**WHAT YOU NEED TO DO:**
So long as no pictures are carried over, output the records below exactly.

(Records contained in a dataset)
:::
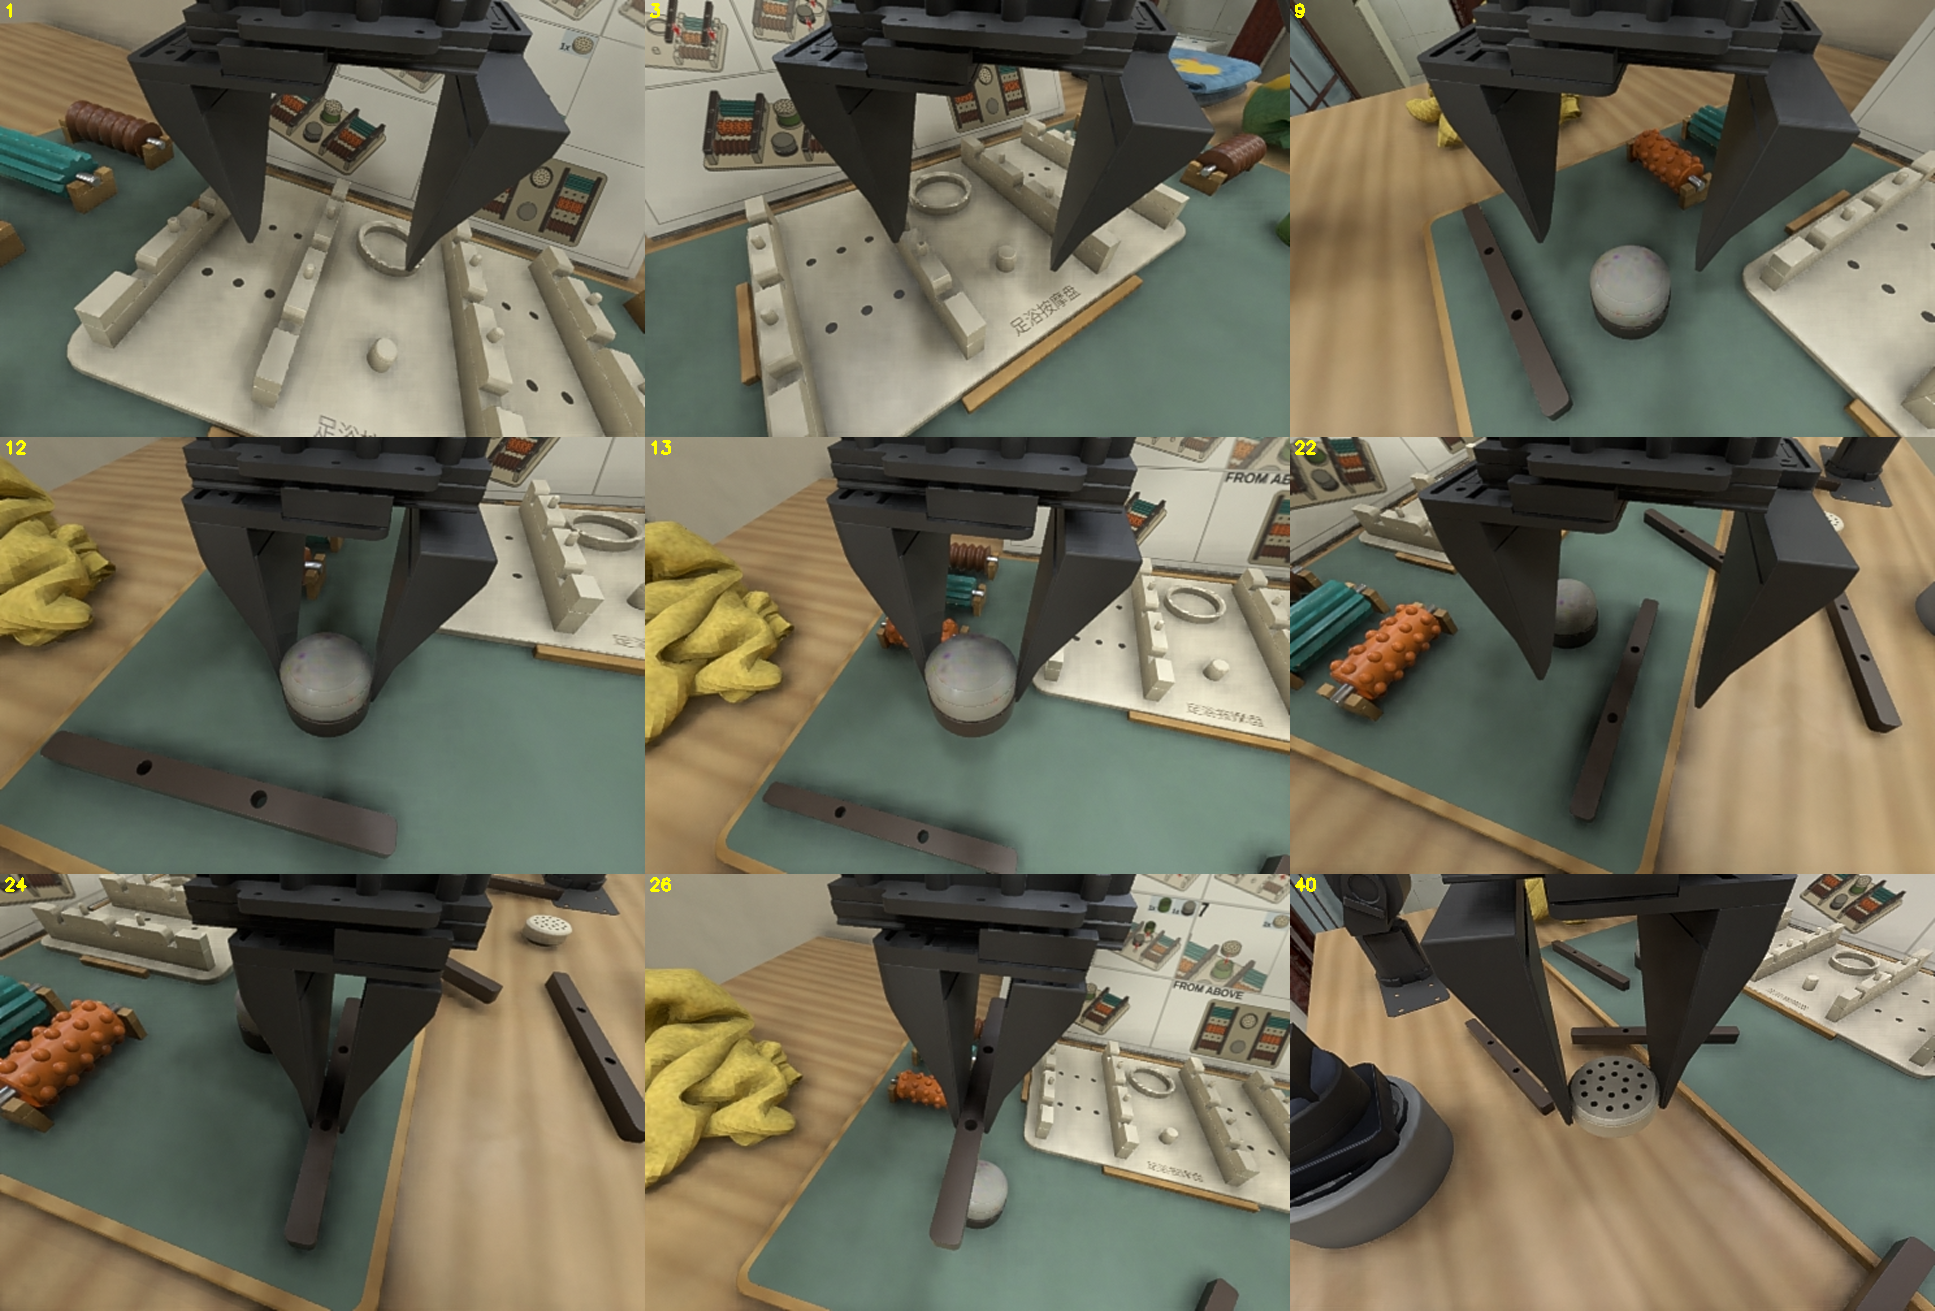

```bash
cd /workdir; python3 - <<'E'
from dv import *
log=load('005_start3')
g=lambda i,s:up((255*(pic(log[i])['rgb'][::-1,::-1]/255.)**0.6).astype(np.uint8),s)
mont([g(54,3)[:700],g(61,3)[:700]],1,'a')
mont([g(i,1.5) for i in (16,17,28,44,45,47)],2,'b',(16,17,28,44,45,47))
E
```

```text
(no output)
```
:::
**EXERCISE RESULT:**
```bash
cd /workdir; python3 - <<'E'
from dv import *
log=load('005_start3')
g=lambda i,s:up((255*(pic(log[i])['rgb'][::-1,::-1]/255.)**0.6).astype(np.uint8),s)
mont([g(54,3)[:700],g(61,3)[:700]],1,'a')
mont([g(i,1.5) for i in (16,17,28,44,45,47)],2,'b',(16,17,28,44,45,47))
E
```

```text
(no output)
```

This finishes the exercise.